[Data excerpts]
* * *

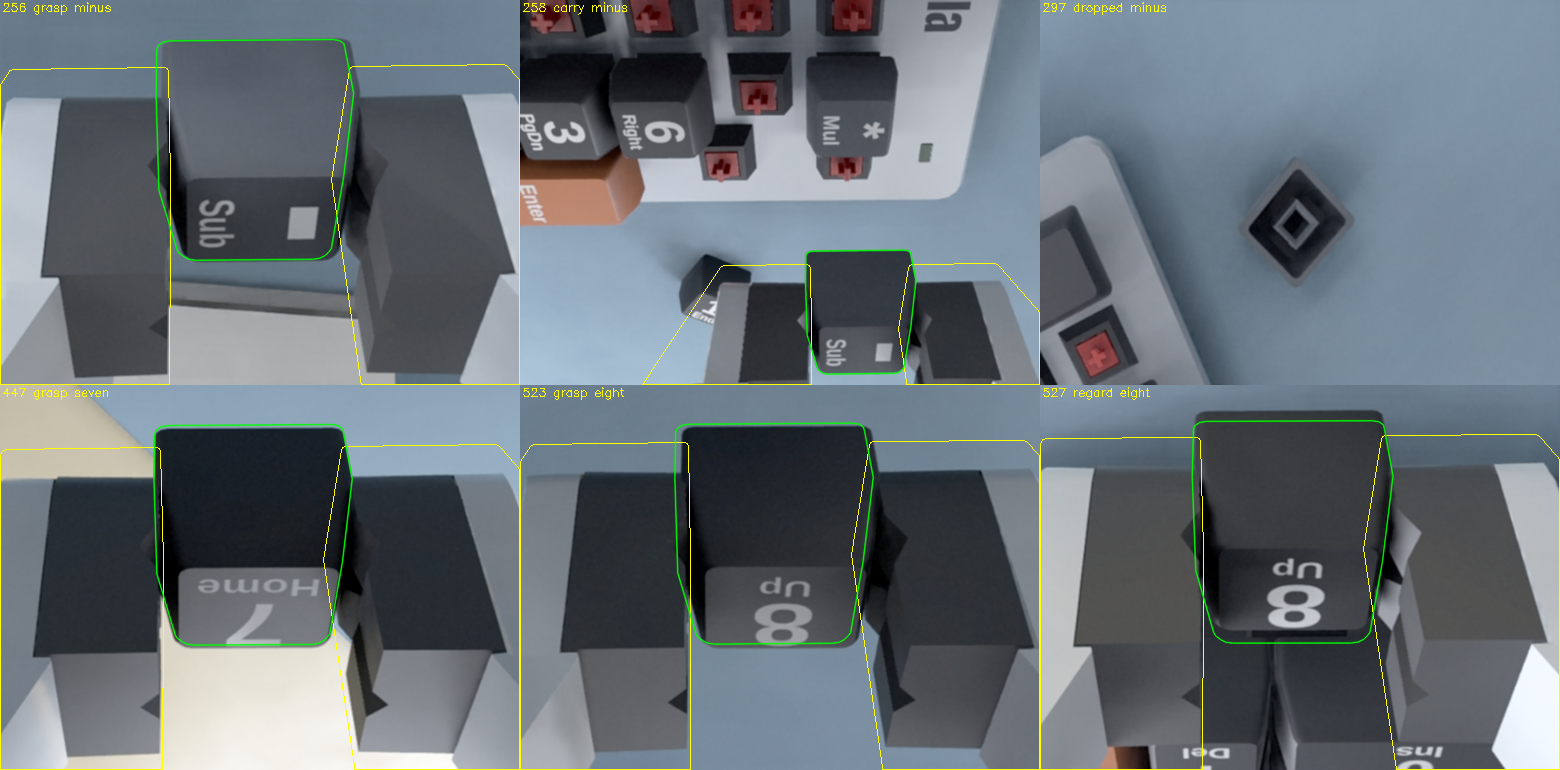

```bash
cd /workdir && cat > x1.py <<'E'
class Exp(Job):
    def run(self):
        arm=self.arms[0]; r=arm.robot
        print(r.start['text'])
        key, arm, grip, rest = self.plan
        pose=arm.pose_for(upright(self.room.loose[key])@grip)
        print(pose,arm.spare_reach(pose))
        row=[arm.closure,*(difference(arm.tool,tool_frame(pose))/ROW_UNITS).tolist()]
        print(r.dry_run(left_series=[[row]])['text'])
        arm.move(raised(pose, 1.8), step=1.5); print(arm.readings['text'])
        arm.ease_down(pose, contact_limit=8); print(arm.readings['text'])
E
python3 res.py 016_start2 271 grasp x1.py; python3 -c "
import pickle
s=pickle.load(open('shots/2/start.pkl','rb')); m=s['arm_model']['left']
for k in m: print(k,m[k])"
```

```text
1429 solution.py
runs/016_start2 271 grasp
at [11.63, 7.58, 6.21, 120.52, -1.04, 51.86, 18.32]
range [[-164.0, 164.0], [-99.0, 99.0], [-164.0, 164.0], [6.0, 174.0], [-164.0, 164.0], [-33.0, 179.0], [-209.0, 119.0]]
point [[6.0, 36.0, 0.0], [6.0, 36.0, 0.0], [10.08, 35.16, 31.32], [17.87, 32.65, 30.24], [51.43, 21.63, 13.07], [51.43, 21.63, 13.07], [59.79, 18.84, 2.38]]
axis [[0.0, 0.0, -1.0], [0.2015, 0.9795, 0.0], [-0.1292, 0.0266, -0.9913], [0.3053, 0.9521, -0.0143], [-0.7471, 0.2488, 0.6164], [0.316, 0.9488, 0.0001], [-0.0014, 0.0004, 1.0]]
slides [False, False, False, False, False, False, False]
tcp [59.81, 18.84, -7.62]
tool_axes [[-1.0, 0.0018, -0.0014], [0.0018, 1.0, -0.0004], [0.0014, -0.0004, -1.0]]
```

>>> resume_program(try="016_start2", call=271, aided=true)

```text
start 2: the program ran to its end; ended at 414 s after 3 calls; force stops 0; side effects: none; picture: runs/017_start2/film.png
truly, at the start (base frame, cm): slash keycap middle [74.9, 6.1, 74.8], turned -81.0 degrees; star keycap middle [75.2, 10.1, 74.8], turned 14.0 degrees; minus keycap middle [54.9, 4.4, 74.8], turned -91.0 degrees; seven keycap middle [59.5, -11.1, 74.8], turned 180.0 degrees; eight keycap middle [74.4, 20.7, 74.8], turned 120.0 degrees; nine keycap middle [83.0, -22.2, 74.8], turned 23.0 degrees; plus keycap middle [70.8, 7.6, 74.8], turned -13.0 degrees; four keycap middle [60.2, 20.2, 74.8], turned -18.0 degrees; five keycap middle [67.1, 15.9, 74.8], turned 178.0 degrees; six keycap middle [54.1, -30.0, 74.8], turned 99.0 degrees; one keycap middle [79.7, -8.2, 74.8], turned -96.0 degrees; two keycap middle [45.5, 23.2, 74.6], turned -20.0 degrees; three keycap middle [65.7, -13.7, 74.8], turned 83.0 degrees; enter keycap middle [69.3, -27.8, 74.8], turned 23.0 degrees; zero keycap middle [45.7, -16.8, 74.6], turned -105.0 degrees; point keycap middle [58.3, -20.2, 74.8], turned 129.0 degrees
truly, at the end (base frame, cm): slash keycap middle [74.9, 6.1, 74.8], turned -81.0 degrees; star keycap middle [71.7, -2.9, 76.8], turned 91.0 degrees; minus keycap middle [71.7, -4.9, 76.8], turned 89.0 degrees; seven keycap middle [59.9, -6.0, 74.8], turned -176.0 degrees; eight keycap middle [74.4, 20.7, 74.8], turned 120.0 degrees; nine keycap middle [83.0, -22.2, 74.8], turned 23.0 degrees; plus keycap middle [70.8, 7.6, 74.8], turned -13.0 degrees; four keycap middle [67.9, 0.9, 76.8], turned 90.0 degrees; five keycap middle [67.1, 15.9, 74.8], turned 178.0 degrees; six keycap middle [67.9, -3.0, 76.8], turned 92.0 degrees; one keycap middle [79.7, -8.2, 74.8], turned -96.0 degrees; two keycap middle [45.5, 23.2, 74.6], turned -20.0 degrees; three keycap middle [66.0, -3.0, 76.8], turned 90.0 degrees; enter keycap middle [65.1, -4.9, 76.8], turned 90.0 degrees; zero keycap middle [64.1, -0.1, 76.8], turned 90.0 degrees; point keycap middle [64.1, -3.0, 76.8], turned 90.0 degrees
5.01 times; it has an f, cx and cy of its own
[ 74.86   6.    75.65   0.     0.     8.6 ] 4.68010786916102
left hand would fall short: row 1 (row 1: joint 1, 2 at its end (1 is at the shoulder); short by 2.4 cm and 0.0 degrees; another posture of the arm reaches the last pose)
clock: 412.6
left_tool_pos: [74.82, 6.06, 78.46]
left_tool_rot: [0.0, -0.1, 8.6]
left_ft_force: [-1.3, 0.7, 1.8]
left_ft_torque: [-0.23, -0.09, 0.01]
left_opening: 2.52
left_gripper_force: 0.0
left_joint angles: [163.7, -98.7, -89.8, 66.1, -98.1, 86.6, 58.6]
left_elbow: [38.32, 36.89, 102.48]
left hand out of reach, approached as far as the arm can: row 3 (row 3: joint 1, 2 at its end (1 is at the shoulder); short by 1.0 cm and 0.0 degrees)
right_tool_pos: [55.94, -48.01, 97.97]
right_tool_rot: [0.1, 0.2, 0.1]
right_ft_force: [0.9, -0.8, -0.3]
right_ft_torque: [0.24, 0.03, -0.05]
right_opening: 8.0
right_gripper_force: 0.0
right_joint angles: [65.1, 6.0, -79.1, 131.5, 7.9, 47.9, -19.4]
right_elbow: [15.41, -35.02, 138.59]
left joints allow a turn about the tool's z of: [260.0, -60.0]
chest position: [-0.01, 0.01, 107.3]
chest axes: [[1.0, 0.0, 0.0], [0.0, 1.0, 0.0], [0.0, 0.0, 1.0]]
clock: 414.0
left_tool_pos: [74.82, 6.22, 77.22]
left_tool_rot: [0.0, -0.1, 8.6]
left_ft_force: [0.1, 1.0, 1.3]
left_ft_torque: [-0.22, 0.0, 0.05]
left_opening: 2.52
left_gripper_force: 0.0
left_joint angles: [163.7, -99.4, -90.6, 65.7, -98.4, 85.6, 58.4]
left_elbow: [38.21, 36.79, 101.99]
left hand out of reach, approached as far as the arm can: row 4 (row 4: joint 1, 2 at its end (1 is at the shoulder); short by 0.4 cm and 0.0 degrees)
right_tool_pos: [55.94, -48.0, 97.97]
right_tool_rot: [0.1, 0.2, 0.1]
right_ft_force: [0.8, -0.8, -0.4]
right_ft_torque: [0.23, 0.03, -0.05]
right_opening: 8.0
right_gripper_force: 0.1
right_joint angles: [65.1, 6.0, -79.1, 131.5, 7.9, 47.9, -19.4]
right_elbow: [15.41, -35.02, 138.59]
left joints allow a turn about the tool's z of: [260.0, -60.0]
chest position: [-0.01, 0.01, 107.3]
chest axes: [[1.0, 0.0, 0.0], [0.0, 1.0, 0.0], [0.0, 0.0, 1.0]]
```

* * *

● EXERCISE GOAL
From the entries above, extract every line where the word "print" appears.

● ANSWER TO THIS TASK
        print(r.start['text'])
        print(pose,arm.spare_reach(pose))
        print(r.dry_run(left_series=[[row]])['text'])
        arm.move(raised(pose, 1.8), step=1.5); print(arm.readings['text'])
        arm.ease_down(pose, contact_limit=8); print(arm.readings['text'])
for k in m: print(k,m[k])"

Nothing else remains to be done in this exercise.